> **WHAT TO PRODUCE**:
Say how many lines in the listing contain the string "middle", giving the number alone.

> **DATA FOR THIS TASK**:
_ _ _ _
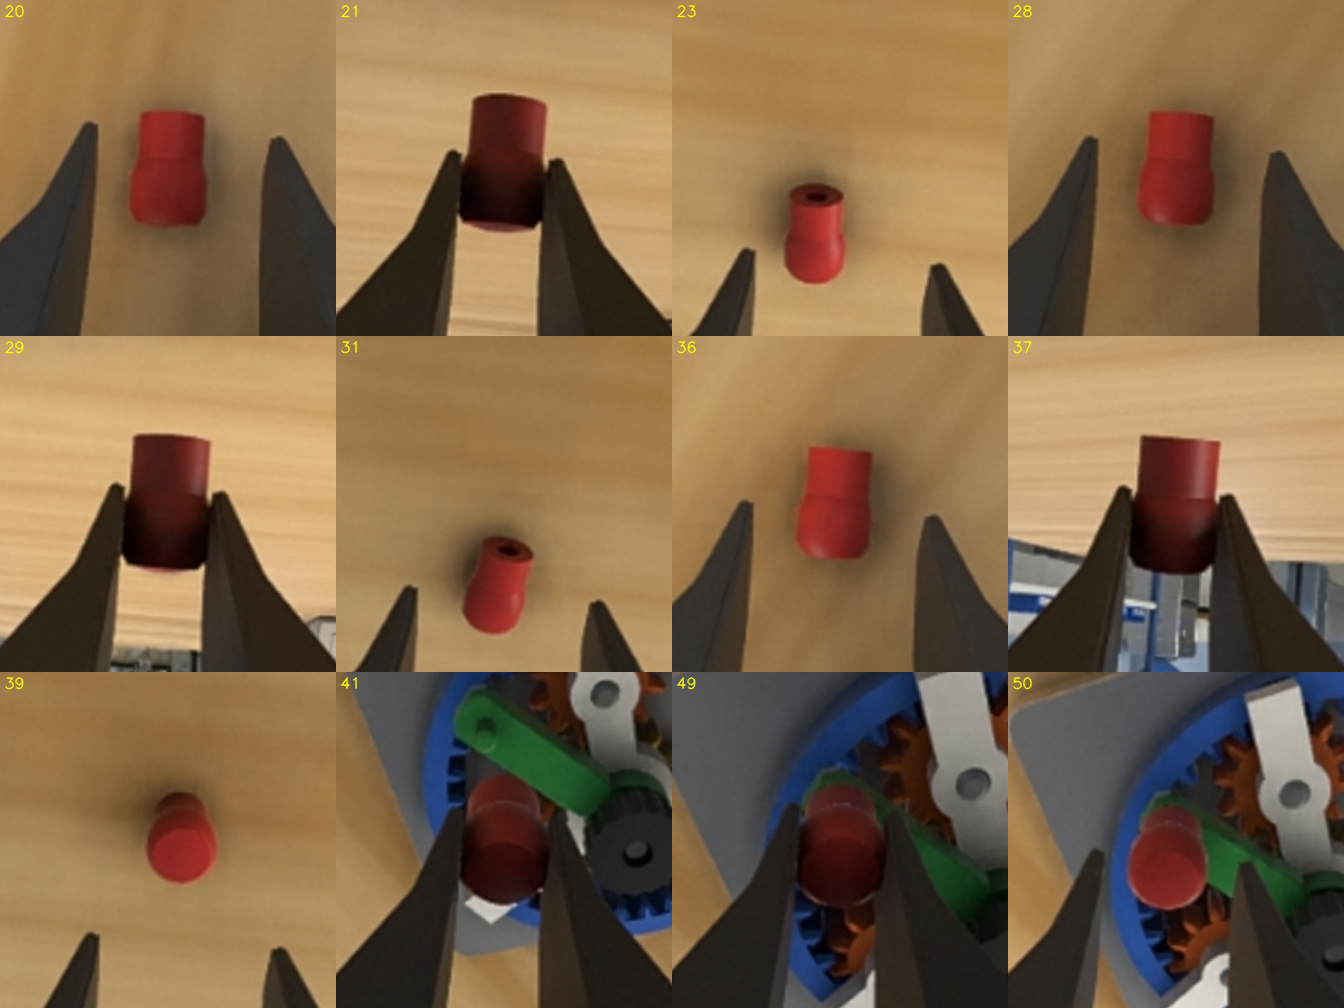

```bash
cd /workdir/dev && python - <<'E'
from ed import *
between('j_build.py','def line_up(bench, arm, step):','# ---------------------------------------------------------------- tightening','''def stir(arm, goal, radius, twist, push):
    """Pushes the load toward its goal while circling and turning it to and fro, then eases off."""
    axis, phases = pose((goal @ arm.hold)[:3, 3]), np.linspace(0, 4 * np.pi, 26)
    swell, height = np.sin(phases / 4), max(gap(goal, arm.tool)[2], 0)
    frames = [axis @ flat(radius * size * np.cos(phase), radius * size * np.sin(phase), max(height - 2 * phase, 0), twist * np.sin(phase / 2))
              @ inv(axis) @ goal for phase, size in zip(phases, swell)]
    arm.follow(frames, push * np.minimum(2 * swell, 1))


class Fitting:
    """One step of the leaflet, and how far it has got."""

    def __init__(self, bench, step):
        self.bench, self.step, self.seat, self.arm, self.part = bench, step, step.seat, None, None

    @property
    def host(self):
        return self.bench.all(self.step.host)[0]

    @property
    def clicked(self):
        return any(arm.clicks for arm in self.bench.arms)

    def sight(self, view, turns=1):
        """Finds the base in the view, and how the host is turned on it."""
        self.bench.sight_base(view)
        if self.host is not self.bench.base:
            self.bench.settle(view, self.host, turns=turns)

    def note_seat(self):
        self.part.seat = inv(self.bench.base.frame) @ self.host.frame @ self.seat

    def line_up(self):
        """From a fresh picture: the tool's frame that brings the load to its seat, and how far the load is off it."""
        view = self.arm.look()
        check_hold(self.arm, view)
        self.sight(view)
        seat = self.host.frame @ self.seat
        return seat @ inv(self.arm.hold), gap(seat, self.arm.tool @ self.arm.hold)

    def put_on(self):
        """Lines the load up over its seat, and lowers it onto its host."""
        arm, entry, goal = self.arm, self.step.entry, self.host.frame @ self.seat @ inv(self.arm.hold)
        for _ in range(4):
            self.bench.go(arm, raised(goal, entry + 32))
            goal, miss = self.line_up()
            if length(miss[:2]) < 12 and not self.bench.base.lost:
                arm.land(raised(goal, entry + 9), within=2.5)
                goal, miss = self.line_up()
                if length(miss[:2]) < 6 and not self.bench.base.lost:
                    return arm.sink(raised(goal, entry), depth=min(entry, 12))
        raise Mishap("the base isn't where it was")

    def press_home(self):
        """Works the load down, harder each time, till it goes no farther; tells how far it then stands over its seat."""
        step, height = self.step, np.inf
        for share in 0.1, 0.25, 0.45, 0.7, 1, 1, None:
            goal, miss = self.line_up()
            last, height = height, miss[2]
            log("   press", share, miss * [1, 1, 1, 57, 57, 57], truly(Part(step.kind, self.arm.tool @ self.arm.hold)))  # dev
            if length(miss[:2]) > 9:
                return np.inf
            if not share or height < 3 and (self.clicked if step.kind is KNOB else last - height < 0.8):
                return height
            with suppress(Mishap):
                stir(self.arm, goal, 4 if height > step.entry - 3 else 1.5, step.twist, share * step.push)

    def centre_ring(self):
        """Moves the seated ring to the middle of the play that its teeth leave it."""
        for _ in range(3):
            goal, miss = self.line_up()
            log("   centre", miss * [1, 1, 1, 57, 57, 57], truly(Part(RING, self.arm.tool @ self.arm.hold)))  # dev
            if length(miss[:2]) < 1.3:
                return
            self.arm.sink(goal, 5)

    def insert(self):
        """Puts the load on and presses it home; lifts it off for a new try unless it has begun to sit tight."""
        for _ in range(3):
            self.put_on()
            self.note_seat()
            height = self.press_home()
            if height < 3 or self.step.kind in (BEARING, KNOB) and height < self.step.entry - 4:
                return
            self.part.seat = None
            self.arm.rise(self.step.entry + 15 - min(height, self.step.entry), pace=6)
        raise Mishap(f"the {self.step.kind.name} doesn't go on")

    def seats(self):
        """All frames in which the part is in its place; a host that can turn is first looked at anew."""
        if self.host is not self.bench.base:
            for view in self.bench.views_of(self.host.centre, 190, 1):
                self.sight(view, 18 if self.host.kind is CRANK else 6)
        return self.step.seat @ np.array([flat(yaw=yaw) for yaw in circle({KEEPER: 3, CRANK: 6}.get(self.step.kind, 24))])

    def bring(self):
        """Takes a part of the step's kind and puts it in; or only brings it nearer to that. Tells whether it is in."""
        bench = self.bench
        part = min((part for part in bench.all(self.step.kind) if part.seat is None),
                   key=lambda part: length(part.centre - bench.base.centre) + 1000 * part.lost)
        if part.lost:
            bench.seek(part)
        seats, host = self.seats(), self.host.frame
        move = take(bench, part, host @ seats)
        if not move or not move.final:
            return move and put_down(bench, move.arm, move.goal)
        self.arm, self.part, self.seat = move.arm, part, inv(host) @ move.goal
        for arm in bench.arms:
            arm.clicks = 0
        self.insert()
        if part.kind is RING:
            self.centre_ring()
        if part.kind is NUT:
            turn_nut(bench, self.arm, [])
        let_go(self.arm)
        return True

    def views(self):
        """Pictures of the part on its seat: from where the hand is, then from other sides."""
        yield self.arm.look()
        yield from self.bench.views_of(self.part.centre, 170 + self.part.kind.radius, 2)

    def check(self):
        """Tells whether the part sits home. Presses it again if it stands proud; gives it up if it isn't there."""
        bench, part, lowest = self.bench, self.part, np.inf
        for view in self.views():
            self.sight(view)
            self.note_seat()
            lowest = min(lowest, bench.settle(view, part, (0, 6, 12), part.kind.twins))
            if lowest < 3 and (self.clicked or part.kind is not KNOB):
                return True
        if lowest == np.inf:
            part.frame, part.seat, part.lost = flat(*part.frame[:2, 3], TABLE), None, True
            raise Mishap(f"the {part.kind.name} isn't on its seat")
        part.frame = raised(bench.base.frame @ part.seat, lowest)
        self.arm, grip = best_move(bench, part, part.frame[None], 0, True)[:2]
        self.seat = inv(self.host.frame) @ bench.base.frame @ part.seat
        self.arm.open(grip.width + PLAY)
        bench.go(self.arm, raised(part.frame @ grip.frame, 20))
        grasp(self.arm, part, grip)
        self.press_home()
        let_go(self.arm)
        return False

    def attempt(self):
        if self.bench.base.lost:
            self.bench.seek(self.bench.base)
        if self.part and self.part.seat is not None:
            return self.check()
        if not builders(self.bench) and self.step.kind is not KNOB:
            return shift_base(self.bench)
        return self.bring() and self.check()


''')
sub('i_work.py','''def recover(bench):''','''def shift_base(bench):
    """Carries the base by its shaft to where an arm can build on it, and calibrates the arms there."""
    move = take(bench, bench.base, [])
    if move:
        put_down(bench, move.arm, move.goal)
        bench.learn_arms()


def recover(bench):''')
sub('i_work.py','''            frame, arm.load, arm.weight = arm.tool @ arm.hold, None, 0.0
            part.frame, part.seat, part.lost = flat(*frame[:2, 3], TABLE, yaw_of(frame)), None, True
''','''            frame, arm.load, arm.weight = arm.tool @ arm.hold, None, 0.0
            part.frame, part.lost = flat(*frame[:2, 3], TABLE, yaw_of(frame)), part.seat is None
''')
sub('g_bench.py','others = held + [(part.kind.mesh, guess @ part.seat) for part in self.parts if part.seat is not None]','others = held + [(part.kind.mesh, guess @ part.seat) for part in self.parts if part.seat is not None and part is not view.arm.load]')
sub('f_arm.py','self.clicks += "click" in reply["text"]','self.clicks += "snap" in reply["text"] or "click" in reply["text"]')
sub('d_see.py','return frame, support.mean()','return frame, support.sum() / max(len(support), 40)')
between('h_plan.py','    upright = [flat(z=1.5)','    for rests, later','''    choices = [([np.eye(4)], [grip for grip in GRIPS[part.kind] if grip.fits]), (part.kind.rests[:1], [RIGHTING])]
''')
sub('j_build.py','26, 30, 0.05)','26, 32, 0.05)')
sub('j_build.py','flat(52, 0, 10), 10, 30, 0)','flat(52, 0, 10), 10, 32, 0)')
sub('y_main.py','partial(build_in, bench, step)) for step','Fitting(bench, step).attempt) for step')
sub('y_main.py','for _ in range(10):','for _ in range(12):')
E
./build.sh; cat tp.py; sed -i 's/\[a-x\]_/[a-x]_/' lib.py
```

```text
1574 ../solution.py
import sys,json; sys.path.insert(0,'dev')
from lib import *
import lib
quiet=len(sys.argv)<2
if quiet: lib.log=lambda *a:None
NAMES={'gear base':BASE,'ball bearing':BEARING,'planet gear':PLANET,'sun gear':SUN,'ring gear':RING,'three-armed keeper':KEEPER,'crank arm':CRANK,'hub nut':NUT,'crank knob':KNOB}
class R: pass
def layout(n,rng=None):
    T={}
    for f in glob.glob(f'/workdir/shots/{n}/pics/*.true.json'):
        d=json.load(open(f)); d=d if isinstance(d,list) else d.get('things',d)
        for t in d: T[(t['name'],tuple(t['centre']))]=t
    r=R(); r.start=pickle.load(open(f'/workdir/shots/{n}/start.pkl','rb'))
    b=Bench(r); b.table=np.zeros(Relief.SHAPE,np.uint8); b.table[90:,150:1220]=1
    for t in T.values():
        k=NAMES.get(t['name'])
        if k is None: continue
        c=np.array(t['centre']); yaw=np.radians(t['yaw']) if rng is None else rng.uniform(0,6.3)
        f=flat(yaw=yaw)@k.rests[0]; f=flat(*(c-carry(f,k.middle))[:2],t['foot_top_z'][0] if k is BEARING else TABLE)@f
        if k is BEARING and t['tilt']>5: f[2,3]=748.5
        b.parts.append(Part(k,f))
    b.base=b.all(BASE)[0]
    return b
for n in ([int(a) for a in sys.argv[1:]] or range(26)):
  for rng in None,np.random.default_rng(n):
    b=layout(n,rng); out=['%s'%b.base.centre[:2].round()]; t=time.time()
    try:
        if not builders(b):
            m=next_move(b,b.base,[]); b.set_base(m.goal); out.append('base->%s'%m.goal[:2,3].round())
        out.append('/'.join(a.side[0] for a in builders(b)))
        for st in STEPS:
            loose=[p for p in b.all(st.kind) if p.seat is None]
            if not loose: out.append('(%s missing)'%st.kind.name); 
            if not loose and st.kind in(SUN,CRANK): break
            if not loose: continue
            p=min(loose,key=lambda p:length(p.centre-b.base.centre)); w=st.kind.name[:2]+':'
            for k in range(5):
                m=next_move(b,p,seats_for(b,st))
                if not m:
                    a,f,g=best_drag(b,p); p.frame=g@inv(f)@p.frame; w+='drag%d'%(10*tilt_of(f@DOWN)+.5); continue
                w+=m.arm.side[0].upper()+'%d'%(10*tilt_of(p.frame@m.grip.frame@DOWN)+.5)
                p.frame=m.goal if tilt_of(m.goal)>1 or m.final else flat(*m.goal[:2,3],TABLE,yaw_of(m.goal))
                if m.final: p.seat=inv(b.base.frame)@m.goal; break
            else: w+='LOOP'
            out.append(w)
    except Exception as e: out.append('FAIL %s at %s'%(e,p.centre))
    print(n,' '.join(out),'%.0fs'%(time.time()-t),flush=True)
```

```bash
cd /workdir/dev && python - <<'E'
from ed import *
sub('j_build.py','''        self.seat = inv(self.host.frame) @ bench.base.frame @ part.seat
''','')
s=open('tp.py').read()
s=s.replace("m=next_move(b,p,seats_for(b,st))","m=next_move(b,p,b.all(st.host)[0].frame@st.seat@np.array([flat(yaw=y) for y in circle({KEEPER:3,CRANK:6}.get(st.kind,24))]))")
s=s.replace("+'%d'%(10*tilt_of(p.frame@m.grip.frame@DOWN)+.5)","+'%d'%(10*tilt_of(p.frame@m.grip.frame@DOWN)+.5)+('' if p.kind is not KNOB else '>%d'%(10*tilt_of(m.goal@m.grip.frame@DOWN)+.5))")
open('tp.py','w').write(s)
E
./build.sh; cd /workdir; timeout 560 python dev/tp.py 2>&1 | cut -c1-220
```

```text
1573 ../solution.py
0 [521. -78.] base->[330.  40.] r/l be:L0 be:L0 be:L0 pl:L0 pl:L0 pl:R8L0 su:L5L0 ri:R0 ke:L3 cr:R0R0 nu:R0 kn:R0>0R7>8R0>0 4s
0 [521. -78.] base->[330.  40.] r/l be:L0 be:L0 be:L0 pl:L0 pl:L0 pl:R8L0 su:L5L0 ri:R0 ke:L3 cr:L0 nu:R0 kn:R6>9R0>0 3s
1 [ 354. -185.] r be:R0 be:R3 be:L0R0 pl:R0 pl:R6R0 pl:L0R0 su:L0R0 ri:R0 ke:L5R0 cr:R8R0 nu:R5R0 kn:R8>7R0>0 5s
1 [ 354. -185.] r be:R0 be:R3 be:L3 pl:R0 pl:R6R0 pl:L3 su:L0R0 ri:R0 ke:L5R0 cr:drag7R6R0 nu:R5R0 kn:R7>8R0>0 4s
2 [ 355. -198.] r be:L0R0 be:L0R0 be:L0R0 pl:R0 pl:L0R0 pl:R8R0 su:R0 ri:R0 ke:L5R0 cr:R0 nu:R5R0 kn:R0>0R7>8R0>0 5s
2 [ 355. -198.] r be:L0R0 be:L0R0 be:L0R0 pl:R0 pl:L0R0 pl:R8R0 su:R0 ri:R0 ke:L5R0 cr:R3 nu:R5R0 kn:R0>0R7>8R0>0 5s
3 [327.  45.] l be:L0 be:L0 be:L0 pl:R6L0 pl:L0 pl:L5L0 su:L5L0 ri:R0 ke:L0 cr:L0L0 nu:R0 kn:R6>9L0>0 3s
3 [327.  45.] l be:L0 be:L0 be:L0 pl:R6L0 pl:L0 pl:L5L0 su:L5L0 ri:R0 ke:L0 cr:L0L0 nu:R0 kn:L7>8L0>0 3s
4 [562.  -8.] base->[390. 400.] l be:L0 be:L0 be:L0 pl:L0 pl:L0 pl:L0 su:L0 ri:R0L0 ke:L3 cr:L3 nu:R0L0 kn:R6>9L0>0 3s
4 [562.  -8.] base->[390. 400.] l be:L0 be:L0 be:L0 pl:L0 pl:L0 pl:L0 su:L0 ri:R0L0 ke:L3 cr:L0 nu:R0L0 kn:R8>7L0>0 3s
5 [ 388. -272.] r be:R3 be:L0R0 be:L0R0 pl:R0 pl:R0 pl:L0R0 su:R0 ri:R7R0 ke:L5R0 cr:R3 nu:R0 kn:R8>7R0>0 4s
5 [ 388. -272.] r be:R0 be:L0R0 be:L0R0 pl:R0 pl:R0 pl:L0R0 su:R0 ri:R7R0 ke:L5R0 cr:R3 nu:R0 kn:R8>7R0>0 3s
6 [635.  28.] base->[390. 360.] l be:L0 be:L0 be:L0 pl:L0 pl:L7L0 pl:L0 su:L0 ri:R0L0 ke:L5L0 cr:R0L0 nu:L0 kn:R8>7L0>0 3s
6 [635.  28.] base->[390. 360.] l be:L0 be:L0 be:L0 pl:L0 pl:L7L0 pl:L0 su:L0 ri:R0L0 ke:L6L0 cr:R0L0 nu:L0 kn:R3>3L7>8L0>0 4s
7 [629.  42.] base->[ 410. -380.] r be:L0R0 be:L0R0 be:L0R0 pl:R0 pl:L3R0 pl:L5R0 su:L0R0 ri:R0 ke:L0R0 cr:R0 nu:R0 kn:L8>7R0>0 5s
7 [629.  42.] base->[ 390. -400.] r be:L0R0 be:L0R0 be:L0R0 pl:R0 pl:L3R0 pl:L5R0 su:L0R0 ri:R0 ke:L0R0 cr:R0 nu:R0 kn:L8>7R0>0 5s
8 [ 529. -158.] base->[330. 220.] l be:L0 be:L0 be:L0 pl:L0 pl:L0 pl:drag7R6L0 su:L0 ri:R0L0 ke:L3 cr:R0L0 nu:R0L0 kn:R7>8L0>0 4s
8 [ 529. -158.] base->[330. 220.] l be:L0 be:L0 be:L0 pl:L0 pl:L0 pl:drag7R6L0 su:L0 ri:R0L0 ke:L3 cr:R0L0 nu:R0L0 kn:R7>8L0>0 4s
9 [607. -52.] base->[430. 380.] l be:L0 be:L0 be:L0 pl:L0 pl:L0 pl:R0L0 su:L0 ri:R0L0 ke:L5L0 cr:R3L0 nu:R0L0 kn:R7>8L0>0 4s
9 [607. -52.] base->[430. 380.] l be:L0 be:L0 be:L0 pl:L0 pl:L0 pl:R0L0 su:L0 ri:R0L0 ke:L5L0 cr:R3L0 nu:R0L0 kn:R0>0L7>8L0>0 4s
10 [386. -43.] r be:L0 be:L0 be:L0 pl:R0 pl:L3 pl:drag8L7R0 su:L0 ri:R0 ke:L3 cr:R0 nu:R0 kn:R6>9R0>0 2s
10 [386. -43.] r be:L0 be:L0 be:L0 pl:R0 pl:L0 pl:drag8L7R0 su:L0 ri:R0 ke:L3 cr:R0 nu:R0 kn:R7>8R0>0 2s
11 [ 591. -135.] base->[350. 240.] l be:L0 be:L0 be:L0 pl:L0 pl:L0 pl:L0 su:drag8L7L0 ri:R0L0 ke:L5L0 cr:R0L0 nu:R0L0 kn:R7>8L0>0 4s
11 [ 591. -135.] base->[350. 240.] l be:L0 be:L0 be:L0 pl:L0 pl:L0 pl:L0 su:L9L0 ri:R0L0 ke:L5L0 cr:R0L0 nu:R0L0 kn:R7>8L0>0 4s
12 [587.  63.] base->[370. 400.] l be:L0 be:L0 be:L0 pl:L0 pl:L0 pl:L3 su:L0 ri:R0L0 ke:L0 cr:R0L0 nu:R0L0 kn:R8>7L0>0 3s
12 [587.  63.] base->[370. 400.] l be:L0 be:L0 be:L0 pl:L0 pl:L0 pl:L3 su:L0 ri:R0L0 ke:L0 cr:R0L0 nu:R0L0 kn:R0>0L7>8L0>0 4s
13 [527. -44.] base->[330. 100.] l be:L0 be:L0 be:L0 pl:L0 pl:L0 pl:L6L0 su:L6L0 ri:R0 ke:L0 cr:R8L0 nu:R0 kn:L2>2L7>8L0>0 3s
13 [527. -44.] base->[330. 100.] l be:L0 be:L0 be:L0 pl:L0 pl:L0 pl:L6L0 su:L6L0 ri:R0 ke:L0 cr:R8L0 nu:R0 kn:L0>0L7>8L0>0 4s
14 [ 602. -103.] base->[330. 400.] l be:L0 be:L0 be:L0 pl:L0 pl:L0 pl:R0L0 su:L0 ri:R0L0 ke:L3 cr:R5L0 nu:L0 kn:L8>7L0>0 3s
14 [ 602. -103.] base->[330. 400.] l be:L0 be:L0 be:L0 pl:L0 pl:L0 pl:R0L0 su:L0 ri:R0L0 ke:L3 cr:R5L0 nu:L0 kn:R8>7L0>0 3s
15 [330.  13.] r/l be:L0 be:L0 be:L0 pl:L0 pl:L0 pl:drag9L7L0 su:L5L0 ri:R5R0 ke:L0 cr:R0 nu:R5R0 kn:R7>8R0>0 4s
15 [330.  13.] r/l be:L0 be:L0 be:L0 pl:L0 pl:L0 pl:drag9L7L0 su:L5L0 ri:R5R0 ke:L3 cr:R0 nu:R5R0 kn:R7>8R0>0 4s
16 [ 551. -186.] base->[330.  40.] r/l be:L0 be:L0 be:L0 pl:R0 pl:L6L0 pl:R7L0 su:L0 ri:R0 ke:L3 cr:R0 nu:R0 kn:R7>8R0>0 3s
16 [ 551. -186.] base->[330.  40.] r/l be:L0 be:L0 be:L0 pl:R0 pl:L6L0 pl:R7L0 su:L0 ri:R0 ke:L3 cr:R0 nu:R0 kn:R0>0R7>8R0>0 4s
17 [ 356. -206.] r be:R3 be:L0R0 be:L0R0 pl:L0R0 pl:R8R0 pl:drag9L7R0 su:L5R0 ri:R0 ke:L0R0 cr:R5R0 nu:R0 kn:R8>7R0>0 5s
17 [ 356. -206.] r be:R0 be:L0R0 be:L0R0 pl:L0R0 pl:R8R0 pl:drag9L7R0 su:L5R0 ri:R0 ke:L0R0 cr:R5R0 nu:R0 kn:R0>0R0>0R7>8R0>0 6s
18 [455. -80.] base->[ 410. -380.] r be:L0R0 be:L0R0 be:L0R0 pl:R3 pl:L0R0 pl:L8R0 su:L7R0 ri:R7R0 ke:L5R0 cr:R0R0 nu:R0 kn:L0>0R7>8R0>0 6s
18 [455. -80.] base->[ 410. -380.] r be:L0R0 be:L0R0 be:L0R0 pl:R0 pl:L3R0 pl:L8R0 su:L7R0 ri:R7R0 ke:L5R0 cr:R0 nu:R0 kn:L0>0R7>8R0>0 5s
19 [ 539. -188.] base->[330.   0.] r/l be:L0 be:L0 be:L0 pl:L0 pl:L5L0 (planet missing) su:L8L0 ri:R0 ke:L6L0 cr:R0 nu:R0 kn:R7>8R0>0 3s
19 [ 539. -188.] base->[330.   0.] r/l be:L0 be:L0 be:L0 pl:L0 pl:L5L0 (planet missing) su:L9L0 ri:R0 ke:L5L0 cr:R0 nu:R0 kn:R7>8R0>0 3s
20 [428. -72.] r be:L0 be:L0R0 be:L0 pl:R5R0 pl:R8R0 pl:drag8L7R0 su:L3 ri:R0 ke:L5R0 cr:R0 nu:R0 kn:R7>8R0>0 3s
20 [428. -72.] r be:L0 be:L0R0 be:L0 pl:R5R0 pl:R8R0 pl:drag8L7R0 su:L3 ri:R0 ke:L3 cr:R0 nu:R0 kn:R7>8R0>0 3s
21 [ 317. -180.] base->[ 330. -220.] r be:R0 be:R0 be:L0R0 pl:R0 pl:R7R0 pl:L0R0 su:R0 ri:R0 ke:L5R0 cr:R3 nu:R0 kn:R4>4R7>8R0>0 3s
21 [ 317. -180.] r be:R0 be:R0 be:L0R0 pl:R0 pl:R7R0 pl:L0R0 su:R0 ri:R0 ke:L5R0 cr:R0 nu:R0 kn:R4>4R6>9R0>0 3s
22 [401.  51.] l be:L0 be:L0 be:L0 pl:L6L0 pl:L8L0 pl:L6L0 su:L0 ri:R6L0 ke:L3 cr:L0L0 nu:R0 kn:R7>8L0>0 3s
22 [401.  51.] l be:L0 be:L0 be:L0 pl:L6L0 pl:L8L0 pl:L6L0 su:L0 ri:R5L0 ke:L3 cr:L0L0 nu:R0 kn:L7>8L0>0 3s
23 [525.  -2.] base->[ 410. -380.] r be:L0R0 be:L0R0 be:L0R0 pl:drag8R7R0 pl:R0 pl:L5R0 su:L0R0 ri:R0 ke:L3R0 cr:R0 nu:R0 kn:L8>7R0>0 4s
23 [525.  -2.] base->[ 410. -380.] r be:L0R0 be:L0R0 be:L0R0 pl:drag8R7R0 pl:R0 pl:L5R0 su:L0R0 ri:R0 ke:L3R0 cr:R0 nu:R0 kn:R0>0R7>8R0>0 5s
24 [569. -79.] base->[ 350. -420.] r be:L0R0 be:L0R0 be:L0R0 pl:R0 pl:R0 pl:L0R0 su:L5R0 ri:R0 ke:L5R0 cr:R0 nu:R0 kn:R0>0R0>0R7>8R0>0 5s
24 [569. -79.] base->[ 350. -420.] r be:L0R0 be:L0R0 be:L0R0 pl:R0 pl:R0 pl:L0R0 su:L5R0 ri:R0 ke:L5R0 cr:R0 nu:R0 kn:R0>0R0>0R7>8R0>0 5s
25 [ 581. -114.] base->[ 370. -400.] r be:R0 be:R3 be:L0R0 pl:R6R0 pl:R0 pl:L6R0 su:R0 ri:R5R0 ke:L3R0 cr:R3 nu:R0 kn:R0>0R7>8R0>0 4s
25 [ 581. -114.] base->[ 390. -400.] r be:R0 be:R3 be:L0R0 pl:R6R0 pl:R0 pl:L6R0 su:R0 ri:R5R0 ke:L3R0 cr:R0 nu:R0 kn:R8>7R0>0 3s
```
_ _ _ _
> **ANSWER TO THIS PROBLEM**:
2